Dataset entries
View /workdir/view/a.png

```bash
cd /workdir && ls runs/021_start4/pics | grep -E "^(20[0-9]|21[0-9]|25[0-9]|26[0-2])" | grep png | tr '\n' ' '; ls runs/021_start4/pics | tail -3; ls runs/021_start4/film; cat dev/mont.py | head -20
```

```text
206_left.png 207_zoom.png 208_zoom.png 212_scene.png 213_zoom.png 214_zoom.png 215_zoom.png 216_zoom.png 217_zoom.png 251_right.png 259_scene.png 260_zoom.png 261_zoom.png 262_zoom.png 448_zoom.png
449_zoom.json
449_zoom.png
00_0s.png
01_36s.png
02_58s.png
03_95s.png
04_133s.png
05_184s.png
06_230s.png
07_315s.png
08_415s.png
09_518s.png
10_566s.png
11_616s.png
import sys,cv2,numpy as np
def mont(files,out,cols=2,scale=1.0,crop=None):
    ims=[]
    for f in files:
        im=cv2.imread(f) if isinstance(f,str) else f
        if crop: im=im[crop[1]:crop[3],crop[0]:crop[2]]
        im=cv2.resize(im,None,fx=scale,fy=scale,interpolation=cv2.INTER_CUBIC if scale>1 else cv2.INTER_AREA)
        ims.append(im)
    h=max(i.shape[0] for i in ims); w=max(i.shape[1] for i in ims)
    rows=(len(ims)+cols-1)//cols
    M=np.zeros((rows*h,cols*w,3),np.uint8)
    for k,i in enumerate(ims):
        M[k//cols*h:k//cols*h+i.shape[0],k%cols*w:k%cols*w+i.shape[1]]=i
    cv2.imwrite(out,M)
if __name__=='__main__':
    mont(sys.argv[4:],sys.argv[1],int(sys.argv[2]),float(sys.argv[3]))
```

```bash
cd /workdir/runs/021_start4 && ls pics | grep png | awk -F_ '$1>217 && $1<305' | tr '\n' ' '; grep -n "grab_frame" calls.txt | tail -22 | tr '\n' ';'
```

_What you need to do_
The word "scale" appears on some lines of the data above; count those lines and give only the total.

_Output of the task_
2